MANY men of my generation fell a little in love with Belinda Carlisle. Or, OK, mindlessly lusted after the woman when we saw her video for the 1987 single Heaven is a Place on Earth - if we hadn't already been captivated earlier in that decade when her five-piece all-female band the Go-Gos released albums like Beauty and the Beat.
Well, I am delighted to be able to report that AskMen.com got it right when it said "even in her 40s Belinda exudes sexual power" and "looks better than ever". Despite the fact that its use of the word "even" stupidly implies a woman in her 40s shouldn't exude sexual power! Either way, when I read that quote for Carlisle as she sits in her room at Dublin's Fitzwilliam Hotel she murmurs "that's really nice" as though I'd tripped a switch that sent her sliding into some kind ofJacuzzi for the mind.
Then again, maybe I had. At least in the sense that Belinda is of the opinion that women become "invisible" in America after the age of 35. Not only that. Like too many women, and men, she has often felt "oppressed by the figures of beauty", to quote Leonard Cohen - particularly the kind of pencil-slim creatures that catwalk their way along the streets of LA, where Carlisle lived until the late Eighties. In fact, she now admits that part of the appeal of cocaine, her drug of choice for 30 years, is "you may look like you are a million years old but it keeps you thin!"
However, Carlisle, who now lives in France, has been what she herself describes as "sober" now for two years and perhaps it is no coincidence that during this period she recorded her first album in a decade - and her best ever - Voila, a collection of chansons. But before I ask her about a Gaeilgeoir - Hothouse Flowers guitarist Fiachna O Braonain, who also plays guitar on this CD and sings a la Serge Gainsbourg on Bonnie and Clyde - being described as its 'French Vocal Couch' let's hear about Belinda's shadowed childhood in California where she was born in 1958. "I'm the eldest of seven and we were lower middle class - we struggled," she muses. "My real dad left when I was five, my mother remarried and my stepfather raised us but was an alcoholic, and he'd be the first to say it."
Why did Belinda's dad leave, and did she ever track him down?

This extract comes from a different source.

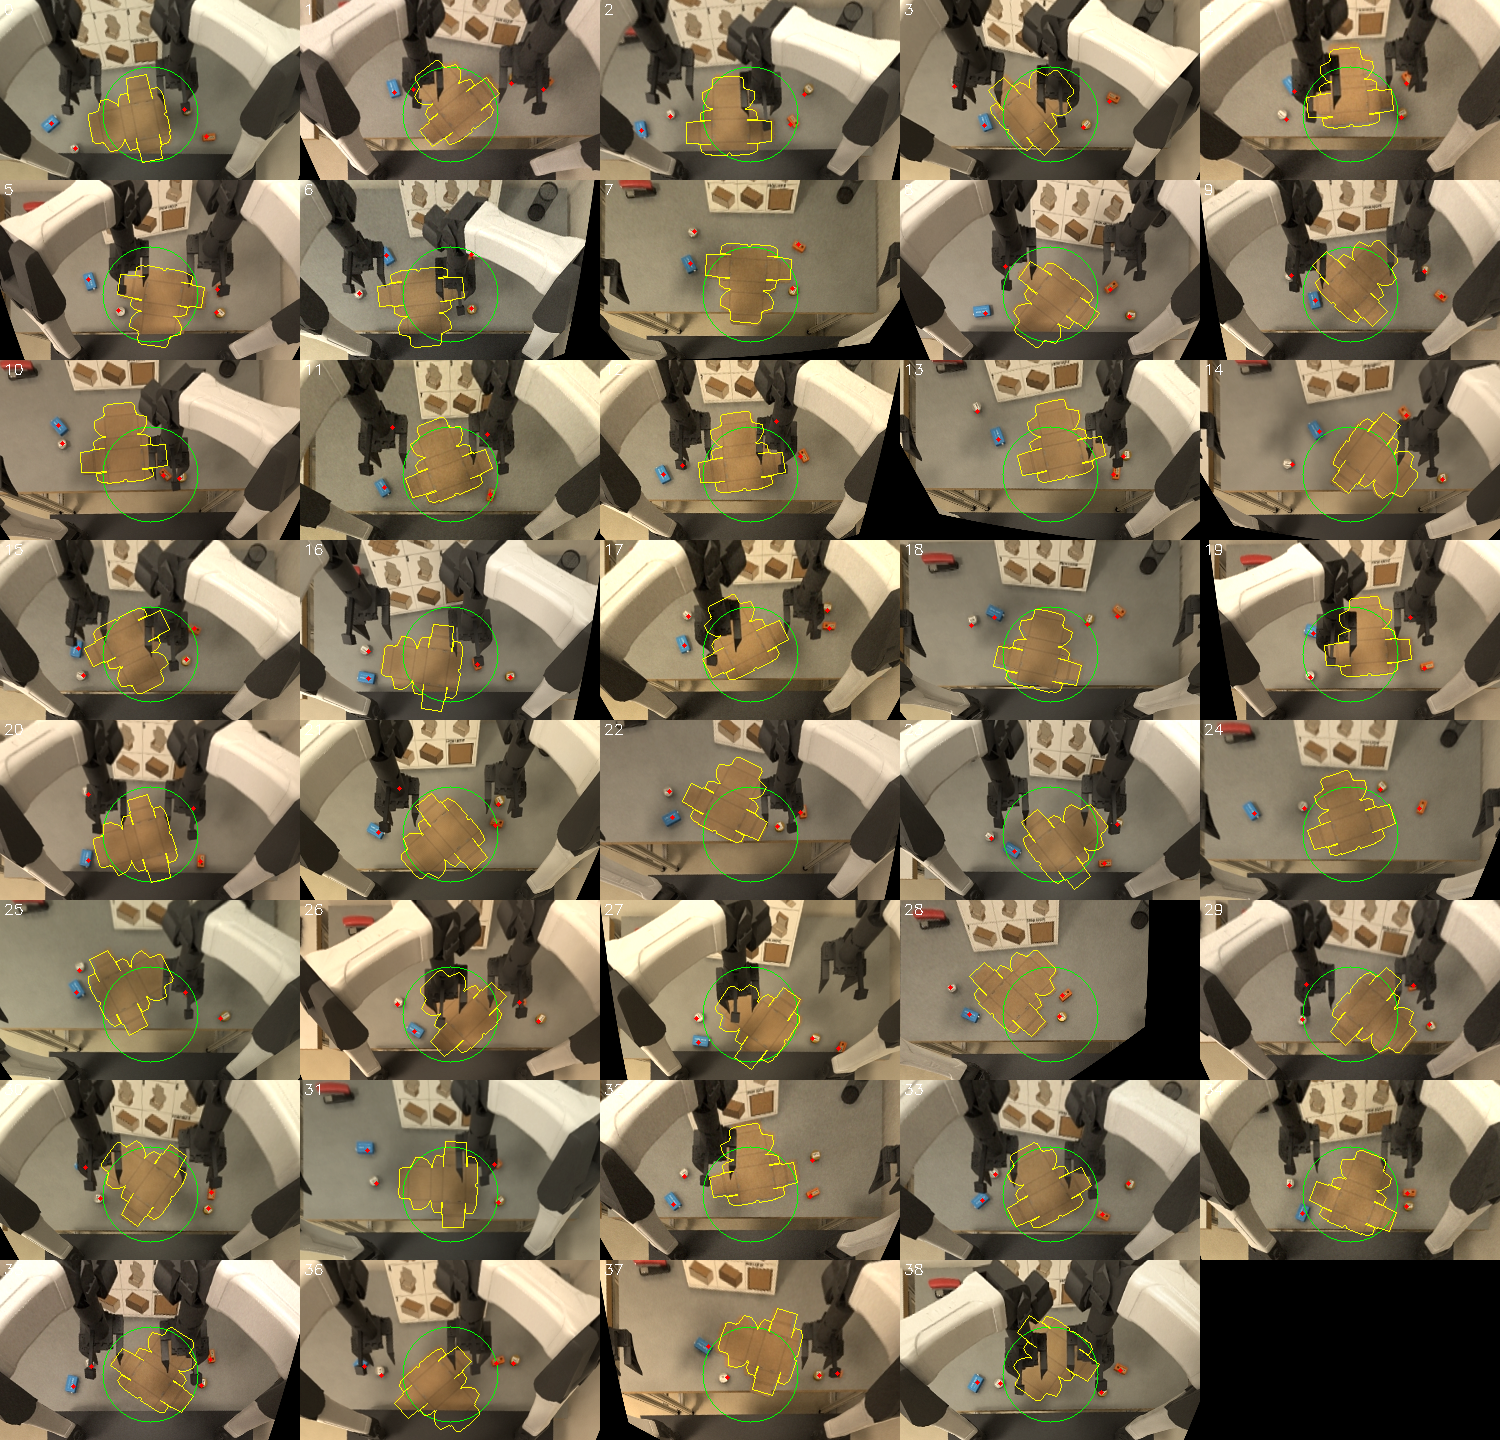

"I've heard different stories from different sides about why he left, but this becomes a bizarre story in that he could have found me, but didn't up to the time of the Go-Gos. Yet, it was hard for me, as my life had moved on and he felt like a stranger. Then we had a big falling-out because he's all fire-and-brimstone and didn't understand why I couldn't immediately love him and let him into my life. So he went off and we met again a few years ago, and then it just didn't work out."
Did Belinda get on with her stepfather? "No and my parents were very strict with me because I was a nightmare teenager. I was given too much responsibility for someone so young so I became the black sheep. Though a lot of this, I think, has to do with the friends you pick - and I picked the baddest girls in school, the Chicanos. That was my crowd at 14, 15. Then I hung out with Mormon kids who were more bad! But 'bad' then wasn't like now, it was more a case of smoking cigarettes and drinking apple wine!"
Maybe but this was great ground training for a neophyte punk. And that is what Belinda graduated into after moving to Los Angeles, rather than use the athletics scholarship she'd won for Brigham Young University.
"So many of the Mormon girls did go to BYU, but I'm glad I didn't because they became so Mormon-like!" she says mischievously. "But even at High School I was into music. I never liked the Doobie Brothers or Eagles but found the alternative in Art class: Iggy Pop, Velvet Underground. And I loved the Sex Pistols. But I moved to LA before punk, with a girlfriend who was a bass player in the Germs, and I met their lead singer Darby Crash when we were waiting at the Beverly Hilton to get Freddie Mercury's autograph! That's how the Germs were formed!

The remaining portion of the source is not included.